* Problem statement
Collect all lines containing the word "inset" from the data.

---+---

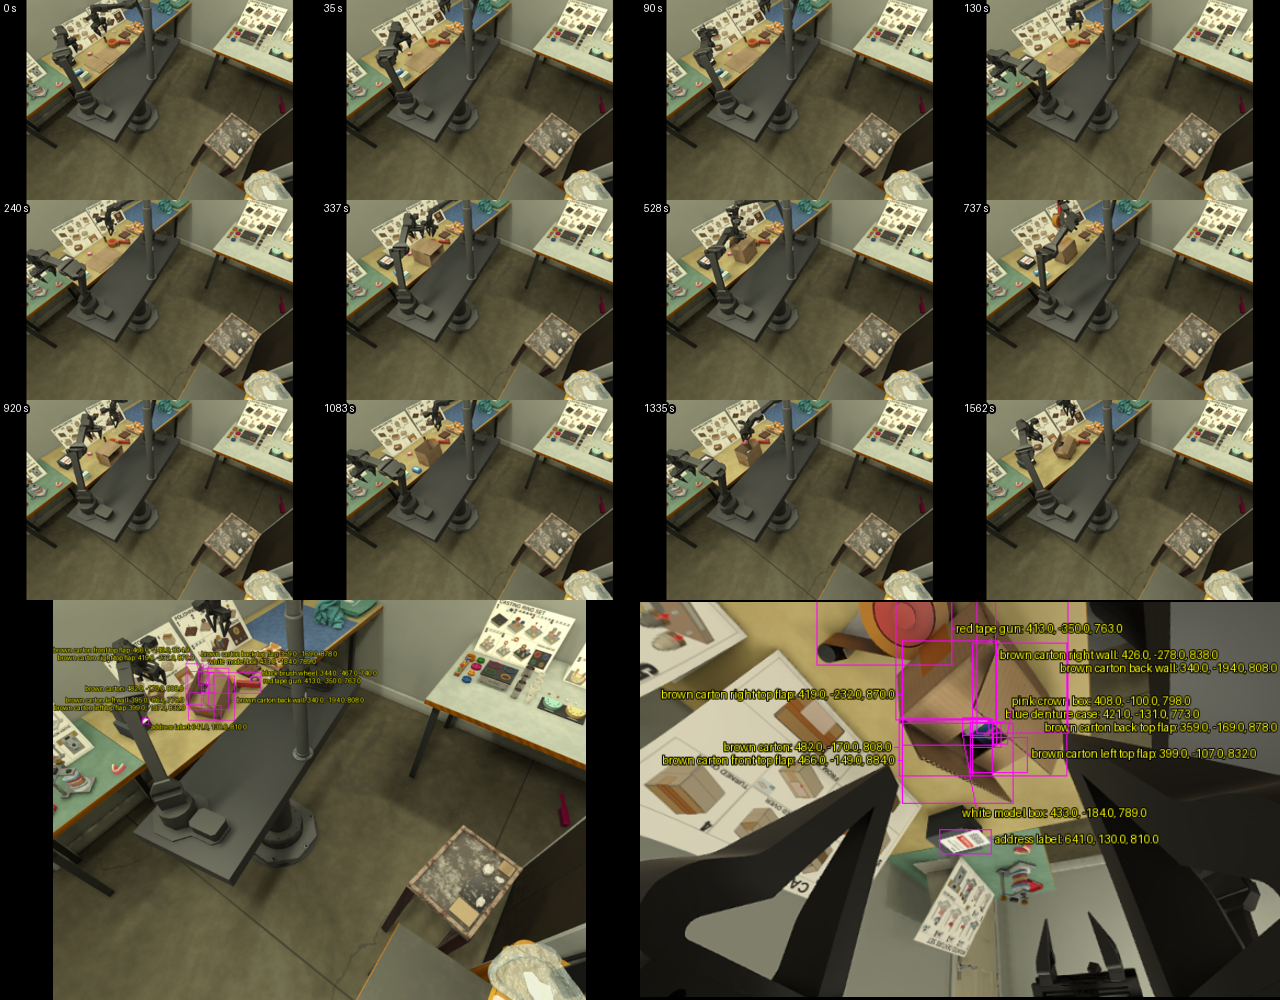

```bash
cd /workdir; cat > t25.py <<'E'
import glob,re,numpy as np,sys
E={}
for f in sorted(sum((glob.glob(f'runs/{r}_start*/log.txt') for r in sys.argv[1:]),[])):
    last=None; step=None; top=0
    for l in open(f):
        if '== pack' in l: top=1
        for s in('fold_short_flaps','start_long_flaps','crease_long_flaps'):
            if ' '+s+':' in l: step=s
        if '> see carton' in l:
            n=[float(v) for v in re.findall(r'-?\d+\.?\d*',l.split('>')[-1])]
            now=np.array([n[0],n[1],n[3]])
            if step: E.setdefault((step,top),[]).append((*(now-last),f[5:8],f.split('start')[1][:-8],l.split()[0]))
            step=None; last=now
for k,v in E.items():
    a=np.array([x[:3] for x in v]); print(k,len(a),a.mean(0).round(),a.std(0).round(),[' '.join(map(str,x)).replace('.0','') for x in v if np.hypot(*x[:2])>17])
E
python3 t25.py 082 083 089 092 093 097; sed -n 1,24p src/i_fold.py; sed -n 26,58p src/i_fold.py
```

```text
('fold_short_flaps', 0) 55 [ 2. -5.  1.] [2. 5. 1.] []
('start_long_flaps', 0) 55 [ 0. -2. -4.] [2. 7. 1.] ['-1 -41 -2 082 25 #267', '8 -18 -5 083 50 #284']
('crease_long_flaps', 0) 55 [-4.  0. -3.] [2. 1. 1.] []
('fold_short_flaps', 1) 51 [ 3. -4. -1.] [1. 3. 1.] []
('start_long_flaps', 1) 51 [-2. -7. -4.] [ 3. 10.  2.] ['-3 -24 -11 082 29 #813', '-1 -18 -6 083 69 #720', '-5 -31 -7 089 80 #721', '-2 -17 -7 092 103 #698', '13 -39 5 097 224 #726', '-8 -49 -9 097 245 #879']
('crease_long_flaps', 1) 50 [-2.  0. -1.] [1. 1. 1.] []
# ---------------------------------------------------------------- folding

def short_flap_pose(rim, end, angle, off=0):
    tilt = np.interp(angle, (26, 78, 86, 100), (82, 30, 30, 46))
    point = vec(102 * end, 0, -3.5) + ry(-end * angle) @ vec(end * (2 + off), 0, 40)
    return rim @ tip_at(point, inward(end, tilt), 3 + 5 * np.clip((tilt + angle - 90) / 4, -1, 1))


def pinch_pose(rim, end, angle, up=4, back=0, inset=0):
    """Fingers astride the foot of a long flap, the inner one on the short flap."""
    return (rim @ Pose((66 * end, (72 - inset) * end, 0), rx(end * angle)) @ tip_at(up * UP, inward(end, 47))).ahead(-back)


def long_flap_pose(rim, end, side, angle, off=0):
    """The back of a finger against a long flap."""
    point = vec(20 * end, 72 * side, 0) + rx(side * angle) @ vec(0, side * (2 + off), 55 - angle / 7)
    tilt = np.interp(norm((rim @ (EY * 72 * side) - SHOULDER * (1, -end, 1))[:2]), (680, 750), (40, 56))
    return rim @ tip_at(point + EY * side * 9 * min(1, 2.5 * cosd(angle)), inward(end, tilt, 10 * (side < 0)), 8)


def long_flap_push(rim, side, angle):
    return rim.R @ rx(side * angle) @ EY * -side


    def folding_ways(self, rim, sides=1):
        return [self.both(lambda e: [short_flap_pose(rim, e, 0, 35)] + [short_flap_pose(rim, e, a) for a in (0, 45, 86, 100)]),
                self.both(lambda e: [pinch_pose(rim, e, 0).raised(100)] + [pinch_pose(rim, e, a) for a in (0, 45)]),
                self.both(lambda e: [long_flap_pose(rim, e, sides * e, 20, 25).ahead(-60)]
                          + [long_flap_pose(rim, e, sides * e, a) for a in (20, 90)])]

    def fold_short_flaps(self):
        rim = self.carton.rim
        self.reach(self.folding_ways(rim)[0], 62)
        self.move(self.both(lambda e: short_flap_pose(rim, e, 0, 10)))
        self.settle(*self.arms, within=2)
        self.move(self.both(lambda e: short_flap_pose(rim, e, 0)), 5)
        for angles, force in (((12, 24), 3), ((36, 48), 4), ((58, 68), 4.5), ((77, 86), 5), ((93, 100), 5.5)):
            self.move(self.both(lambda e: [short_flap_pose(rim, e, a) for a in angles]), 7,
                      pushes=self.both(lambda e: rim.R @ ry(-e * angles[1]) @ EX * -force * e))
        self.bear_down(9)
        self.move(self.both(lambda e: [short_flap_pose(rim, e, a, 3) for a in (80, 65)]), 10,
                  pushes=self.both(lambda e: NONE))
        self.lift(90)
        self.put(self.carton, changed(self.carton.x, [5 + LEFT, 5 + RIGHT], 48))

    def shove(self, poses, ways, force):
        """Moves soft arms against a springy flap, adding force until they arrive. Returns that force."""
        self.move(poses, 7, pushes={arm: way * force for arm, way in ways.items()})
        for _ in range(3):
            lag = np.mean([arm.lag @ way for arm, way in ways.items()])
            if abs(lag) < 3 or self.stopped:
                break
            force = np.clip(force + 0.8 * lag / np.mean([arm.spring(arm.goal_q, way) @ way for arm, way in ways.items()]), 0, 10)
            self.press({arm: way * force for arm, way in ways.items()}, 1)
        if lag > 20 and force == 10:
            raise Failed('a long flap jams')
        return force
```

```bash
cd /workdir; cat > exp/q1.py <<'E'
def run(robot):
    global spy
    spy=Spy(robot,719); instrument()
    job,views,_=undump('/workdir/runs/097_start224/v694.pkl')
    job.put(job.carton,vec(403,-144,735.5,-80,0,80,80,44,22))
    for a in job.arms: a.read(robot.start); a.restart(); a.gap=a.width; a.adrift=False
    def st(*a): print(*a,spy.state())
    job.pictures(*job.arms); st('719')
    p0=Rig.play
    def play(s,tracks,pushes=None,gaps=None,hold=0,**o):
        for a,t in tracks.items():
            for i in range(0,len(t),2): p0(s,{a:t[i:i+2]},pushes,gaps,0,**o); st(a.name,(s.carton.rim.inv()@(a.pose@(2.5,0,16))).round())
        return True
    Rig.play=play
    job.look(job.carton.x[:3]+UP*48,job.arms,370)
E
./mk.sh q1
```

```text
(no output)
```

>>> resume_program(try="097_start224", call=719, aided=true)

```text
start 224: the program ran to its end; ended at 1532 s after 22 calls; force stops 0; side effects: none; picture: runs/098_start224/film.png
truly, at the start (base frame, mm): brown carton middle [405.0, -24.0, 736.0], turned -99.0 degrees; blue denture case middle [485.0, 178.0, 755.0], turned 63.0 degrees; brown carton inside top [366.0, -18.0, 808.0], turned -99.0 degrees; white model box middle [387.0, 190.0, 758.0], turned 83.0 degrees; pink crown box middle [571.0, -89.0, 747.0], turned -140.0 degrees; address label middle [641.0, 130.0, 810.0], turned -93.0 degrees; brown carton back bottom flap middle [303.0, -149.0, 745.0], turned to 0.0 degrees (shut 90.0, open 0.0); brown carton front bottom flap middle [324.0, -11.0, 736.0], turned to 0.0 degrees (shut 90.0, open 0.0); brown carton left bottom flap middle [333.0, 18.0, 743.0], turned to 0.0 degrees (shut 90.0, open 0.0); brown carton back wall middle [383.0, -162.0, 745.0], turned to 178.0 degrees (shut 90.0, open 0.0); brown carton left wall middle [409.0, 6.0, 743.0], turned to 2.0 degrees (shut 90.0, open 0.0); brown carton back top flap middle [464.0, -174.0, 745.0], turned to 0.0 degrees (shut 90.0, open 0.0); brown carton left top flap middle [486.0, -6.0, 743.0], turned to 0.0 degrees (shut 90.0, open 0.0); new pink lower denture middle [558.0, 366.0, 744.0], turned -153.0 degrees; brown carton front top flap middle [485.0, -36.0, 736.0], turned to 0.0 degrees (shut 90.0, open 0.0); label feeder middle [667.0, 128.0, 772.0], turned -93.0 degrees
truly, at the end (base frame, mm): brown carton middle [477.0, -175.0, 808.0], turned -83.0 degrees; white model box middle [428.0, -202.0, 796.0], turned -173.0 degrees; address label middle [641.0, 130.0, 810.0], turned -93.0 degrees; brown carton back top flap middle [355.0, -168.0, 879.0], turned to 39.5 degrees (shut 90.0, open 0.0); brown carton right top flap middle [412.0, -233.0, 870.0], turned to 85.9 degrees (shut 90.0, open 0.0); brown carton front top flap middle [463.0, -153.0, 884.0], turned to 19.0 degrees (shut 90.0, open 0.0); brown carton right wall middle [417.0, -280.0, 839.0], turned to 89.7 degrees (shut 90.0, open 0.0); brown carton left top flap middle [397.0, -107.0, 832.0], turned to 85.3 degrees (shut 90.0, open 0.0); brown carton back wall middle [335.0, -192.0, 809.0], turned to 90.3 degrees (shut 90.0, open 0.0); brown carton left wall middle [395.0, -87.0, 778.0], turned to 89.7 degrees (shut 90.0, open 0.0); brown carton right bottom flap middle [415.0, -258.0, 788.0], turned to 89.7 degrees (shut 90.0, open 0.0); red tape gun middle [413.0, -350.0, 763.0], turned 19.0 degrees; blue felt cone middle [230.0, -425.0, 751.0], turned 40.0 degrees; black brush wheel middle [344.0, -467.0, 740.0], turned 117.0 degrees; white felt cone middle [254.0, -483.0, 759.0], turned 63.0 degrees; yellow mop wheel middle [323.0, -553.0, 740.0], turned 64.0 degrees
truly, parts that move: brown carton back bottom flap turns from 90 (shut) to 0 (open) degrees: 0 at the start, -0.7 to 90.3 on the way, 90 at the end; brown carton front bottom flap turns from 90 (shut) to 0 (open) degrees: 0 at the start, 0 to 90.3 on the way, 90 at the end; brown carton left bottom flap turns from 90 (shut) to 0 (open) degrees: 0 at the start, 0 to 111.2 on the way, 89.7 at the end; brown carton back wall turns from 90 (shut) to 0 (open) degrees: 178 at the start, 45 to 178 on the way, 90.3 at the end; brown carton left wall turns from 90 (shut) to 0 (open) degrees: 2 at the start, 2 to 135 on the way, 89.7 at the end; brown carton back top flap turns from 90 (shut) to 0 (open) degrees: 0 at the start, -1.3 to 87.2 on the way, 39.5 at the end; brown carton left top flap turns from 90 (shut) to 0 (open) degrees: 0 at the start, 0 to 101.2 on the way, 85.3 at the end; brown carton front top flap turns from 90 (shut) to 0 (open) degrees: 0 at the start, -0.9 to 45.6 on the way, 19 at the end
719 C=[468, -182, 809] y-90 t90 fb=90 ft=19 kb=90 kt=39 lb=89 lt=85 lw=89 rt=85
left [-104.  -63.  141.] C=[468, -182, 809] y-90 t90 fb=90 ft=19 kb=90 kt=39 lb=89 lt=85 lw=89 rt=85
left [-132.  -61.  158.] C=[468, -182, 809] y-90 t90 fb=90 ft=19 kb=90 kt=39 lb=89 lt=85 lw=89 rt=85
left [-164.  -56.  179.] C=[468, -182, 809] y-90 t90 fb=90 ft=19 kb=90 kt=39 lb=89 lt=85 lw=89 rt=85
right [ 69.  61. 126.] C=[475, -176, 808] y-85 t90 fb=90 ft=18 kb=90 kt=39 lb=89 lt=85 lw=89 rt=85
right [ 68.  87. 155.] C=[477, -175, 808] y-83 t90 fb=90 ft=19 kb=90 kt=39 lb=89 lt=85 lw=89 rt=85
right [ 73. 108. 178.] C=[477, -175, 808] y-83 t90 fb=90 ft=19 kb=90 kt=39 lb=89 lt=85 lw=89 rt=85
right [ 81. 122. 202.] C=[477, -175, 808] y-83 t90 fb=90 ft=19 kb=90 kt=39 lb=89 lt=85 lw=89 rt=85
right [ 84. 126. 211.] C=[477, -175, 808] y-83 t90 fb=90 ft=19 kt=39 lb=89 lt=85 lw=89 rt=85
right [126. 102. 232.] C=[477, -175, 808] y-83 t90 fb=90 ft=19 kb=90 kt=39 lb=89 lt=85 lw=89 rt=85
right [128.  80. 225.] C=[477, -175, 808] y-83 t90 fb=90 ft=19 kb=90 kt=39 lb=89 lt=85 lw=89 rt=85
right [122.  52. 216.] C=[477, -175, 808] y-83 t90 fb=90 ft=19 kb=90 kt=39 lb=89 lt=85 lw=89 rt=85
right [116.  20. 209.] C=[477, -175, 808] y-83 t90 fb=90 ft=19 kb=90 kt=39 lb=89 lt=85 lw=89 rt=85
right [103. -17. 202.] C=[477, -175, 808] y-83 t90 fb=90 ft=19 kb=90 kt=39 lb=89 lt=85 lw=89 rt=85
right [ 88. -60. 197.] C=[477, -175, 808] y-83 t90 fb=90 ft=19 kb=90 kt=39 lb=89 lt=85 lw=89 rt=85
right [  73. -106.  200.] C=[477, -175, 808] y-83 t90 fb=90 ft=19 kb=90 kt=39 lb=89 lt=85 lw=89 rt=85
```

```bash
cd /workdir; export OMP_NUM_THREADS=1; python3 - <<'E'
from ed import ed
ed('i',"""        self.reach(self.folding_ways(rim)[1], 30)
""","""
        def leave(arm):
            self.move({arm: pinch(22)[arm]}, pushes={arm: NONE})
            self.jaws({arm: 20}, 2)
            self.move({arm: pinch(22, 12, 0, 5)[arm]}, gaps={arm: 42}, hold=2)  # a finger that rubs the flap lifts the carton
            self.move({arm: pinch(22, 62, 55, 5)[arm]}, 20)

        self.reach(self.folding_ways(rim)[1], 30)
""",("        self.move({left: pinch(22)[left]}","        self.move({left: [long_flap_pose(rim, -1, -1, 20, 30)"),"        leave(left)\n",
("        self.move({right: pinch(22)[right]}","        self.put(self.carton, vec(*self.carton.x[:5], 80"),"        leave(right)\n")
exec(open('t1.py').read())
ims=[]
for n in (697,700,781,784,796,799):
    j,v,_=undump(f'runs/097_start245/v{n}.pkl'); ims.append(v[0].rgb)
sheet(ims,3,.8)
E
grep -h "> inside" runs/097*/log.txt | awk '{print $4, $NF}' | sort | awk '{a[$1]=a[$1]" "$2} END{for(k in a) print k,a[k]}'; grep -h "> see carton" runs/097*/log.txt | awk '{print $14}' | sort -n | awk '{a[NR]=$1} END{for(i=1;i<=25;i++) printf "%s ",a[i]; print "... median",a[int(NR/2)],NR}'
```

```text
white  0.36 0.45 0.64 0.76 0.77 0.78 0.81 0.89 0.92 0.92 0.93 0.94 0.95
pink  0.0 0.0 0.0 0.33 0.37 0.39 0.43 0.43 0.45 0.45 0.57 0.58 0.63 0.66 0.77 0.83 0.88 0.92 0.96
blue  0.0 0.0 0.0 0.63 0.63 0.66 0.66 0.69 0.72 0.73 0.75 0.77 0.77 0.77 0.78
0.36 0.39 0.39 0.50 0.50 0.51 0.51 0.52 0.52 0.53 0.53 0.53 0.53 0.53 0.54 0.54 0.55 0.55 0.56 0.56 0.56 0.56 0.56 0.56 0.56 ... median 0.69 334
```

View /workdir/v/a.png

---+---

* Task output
def pinch_pose(rim, end, angle, up=4, back=0, inset=0):
    return (rim @ Pose((66 * end, (72 - inset) * end, 0), rx(end * angle)) @ tip_at(up * UP, inward(end, 47))).ahead(-back)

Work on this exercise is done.